We know immediately how Richard and Susan are connected to Amelia, and how Richard and Susan are connected to Yussef and Ahmed. But we don’t know until the final scene in the film how Chieko’s story fits into the bigger picture. Arriaga drops clues, but it’s not until the final interaction between Chieko’s father and the Japanese cop who’s been looking for him, that we know for sure. And this is yet another way Arriaga uses structure to exemplify the thematic conflict: viewers are tasked with contemplating the connection between this fourth storyline and the others in the film. This troubled deaf girl who struggles to communicate, how does her story intersect with the others? Arriaga very purposefully created this character, and positioned her in the overarching story, to extend the central conflict—the characters across storylines, though connected, do not communicate with one another.
When we study Arriaga’s scripts as a body of work, we see a recurring examination of the human response to tragedy; however, by imposing different central thematic conflicts in each of his scripts, he can authentically explore new sets of characters and focus our attention on universal themes essential to human survival. Structure is key to the success of these scripts, and Arriaga reminds us that nonstandard storytelling structure can be both refreshing and effective when it is used to embody the central thematic conflict.
Anna Weinstein has written and edited for publishers such as education.com, Rosen Publishing, Houghton Mifflin Harcourt, McGraw-Hill, Stenhouse, and Guilford Press. She is a developmental editor for Cengage Learning and is currently at work on a book tentatively titled Conversations With Women in Hollywood. Anna is pursuing an MFA in screenwriting from the University of California-Palm Desert.
References
Aronson, Linda (2010), The 21st Century Screenplay: A Comprehensive Guide to Writing Tomorrow’s Films, Sydney, Australia: Allen & Unwin.
Cameron, A. (2006), “Contingency, order, and the modular narrative: 21 Grams and Irreversible,” The Velvet Light Trap, no. 58, pp. 65–78.
Edwards, Mike, “Interview: Guillermo Arriaga”, MovieVortex.com.

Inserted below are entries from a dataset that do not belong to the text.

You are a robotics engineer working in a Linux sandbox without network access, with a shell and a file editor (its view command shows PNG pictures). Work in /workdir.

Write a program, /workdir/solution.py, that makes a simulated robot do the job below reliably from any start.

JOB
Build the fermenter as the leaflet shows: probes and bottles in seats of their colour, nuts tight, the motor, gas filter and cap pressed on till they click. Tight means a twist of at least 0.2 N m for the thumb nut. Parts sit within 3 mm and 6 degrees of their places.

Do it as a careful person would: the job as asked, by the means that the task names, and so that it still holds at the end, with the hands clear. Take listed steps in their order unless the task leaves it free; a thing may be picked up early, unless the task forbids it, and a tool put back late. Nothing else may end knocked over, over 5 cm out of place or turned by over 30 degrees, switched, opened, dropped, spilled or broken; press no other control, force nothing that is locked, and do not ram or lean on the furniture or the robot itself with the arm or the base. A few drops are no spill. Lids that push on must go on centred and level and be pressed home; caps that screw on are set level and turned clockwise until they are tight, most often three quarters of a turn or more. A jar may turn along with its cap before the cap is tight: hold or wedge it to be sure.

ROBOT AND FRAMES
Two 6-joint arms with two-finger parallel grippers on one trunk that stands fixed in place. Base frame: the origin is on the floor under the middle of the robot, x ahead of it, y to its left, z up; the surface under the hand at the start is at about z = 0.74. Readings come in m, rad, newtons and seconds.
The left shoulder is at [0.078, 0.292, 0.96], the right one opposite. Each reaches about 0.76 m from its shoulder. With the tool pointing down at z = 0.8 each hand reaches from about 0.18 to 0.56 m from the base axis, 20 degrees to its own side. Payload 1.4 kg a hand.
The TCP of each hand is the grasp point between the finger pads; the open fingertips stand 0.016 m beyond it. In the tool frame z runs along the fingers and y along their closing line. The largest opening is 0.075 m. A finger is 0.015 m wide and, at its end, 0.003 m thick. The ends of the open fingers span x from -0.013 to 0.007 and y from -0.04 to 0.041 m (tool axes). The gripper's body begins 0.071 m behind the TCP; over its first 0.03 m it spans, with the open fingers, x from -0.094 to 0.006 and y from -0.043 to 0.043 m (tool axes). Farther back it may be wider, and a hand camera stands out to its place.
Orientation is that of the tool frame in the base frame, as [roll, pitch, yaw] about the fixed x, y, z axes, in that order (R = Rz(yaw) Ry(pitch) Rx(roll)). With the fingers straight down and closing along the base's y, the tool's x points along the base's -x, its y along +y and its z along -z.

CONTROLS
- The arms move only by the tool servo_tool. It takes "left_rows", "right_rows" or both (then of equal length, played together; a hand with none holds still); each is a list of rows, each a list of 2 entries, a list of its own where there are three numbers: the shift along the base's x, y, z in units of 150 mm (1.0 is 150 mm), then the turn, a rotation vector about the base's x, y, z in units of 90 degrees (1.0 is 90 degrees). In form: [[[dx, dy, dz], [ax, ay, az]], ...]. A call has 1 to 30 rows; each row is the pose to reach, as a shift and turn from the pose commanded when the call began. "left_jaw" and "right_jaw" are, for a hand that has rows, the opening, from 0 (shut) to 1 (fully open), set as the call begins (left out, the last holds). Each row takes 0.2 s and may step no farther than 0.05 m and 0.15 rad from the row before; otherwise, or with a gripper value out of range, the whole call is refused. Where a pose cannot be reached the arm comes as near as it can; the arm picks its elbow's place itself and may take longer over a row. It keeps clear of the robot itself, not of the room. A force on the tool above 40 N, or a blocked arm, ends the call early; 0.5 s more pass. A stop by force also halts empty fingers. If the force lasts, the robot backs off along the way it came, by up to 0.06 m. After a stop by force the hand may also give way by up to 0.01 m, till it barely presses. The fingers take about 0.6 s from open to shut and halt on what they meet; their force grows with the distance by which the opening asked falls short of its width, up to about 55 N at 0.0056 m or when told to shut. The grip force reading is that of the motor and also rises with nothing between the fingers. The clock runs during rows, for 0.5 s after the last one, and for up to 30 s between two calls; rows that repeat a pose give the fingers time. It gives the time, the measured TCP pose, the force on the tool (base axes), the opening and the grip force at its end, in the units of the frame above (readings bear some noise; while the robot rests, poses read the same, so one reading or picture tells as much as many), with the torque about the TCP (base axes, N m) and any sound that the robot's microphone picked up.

Hull, Jim (2007), “Babel: Analysis”, Jim Hull’s Story Fanatic, June 28.
Rabkin, William (2011), Writing the Pilot, Los Angeles: Moon & Sun & Whiskey.
Simons, Jan (2008), “Complex narratives,” New Review of Film and Television Studies, vol. 6, issue 2, pp. 111–126.
[1] There are 119 scenes in 21 Grams (Aronson 2010: 388-391). The turning point (end of Act 1) for the characters comes quite late in the script. For Jack, the break into Act 2 occurs when he’s freed from jail (scene 74); and for both Paul and Cristina, their first-act turning points occur near the end of the film (scene 86).
[2] Interestingly, the central conflict in this film serves as the overarching conflict for many ensemble films. Many ensembles are in some small (or large) way about what happens when people don’t properly communicate. Though the central conflict in Grand Canyon is more likely something to do with the gap between what should be and what is, the film is fueled by a lack of communication—between white and black, husband and wife, father and son, and so on. The same is true of Crash: an inability or unwillingness to truly communicate with the “other.” And Hereafter: an inability or unwillingness to communicate with the dead. Also note the use of deaf characters in ensemble films that examine the role of communication. We see this in Grand Canyon as well as The Family Stone.